Wednesday, December 28, 2005

Pictures!!

Pictures are here! Photographs. Photos. Pics. Snapshots. Candids. I say po-tay-toe, you say. . .I dunno, whatever you say. But I have pictures! And there are more on the way! Try to restrain your excitement!

P.S. Big ups to my homie parents in CA for sending me my camera cord. You da bomb.

Sunday, December 25, 2005

Laura's Learned-the-Hard-Way Guide to Eating in Thailand

Trust me on this one, people. If I'd had one of these when I arrived here, I'd have saved many a poor defenseless taste bud.

-When Thai people say "Can you eat Thai food?" or "Do you like Thai food?" what they really mean is "How do you feel about setting fire to your tongue?"

-If a Thai person says something is not spicy at all, that means it's spicier than most American food, but if you've eaten plenty of Mexican, you should be okay. Your tongue will definitely tingle, but not in a bad way.

-"A little spicy" is about the same as Hot salsa at home. Meaning, a jug or two of water and some bread or rice is probably advisable.
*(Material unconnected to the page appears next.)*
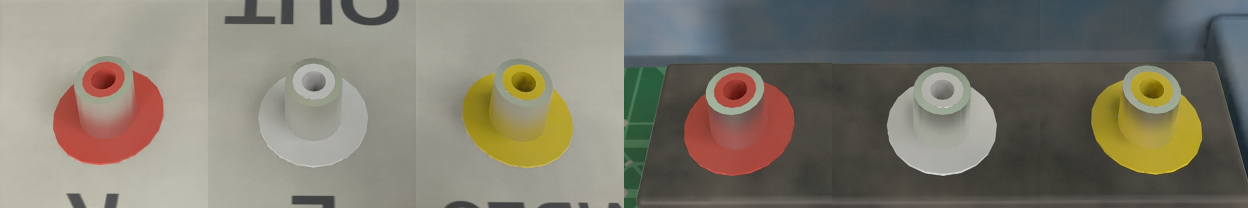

-Plain old "spicy" means prepare to have your face slowly melt off.

-"Very spicy" means. . .well, I suppose I don't really need a tongue.


-Yes, those really are cockroaches and grasshoppers deep-fried and served in little paper bags like they're salt-water taffy.

-If it looks like chicken and smells like chicken, DON'T eat it. It's probably an insect or horse or dog or similar not-very-appetizing kind of animal.

-Get used to having your dinner make google-eyes at you, because they don't do fish steak. You get the whole fish or nothing at all.

Although I'm well on my way to being able to yell in Thai, too.

Happy Boxing Day everybody! I spent this Christmas weekend the way every Christmas should be spent; in bed with too much food and too much tv. I was actually only depressed for about 7.4 minutes on Christmas Eve, and that was because I finished the parmesan goldfish my girl Kelly had sent me (I luuuurrrvvv you Kelly Bo Belly!). It was a pleasant surprise how well I dealt with my first Christmas away from my fam and friends and, most traumatic of all, my Sid. It's amazing what blueberry cheesecake ice cream and reruns of Speed can do for the soul.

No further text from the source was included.